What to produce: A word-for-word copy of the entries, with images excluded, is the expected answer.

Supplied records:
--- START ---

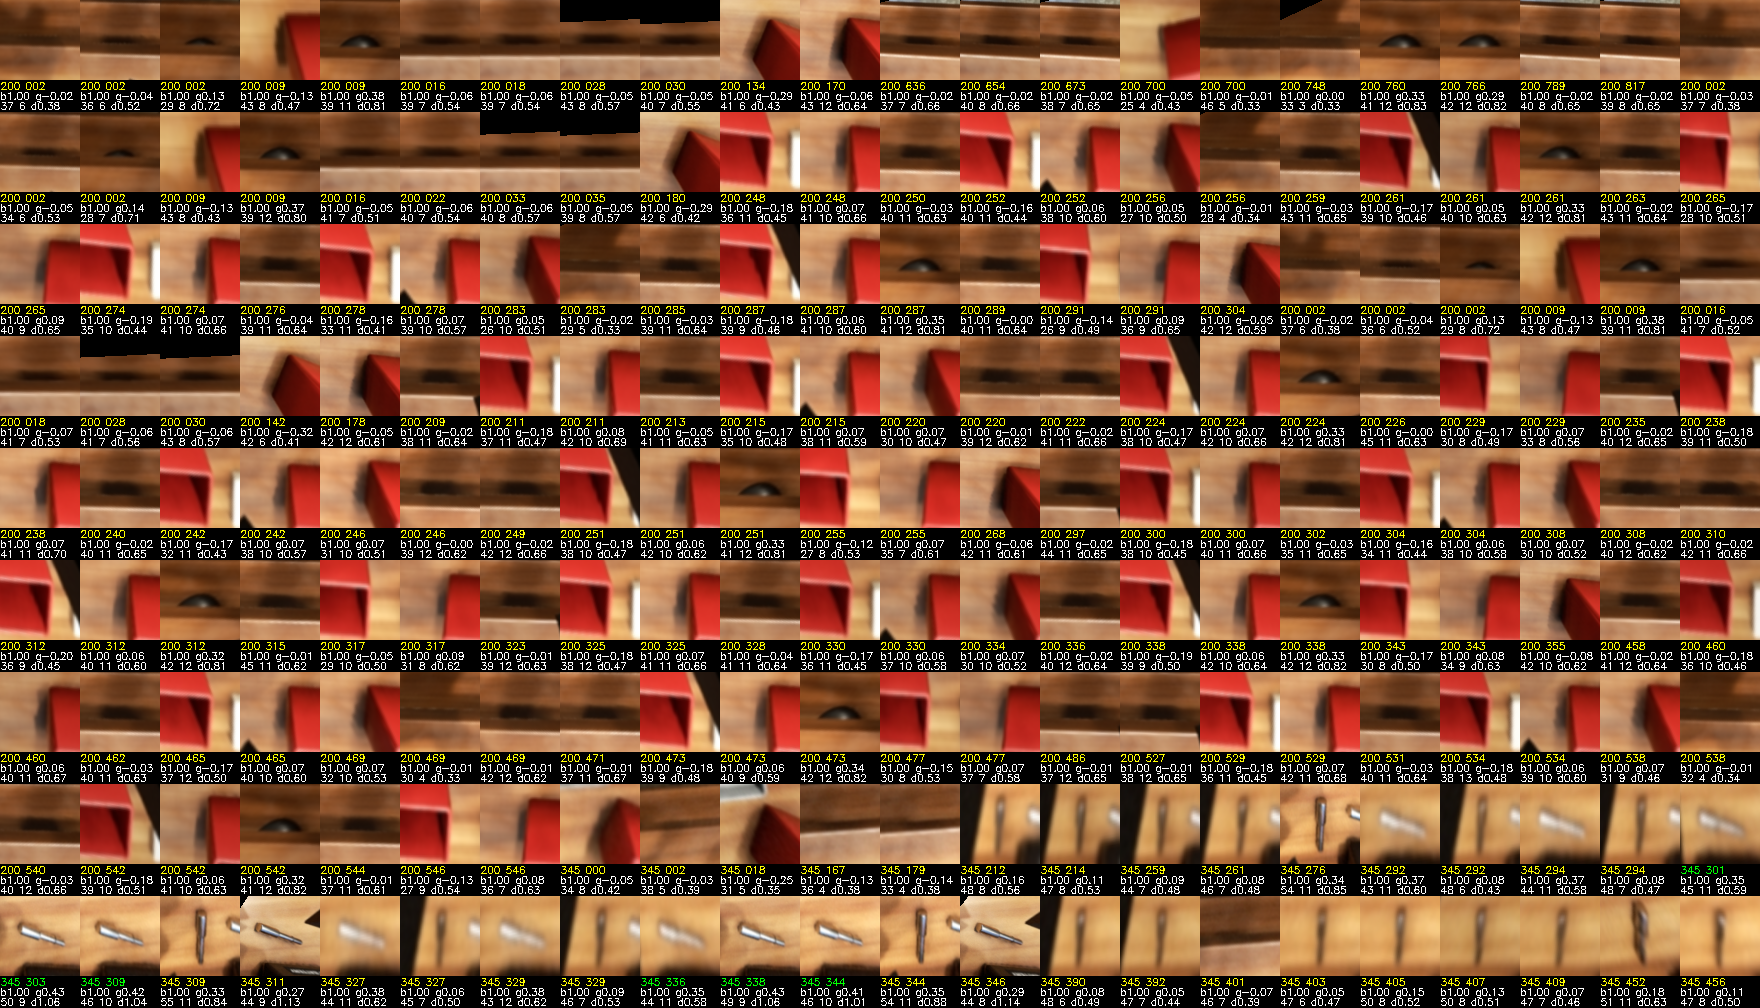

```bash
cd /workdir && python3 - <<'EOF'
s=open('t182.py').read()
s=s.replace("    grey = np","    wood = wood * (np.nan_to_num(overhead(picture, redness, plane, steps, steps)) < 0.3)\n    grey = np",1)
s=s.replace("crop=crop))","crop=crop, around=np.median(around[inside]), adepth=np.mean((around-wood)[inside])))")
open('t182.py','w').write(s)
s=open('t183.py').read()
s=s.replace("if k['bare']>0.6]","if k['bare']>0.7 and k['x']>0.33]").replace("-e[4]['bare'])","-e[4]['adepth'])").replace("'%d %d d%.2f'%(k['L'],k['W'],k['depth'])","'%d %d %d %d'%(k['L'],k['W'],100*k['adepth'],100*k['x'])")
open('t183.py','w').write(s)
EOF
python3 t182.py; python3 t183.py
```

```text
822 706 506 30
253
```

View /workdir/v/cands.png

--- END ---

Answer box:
```bash
cd /workdir && python3 - <<'EOF'
s=open('t182.py').read()
s=s.replace("    grey = np","    wood = wood * (np.nan_to_num(overhead(picture, redness, plane, steps, steps)) < 0.3)\n    grey = np",1)
s=s.replace("crop=crop))","crop=crop, around=np.median(around[inside]), adepth=np.mean((around-wood)[inside])))")
open('t182.py','w').write(s)
s=open('t183.py').read()
s=s.replace("if k['bare']>0.6]","if k['bare']>0.7 and k['x']>0.33]").replace("-e[4]['bare'])","-e[4]['adepth'])").replace("'%d %d d%.2f'%(k['L'],k['W'],k['depth'])","'%d %d %d %d'%(k['L'],k['W'],100*k['adepth'],100*k['x'])")
open('t183.py','w').write(s)
EOF
python3 t182.py; python3 t183.py
```

```text
822 706 506 30
253
```

View /workdir/v/cands.png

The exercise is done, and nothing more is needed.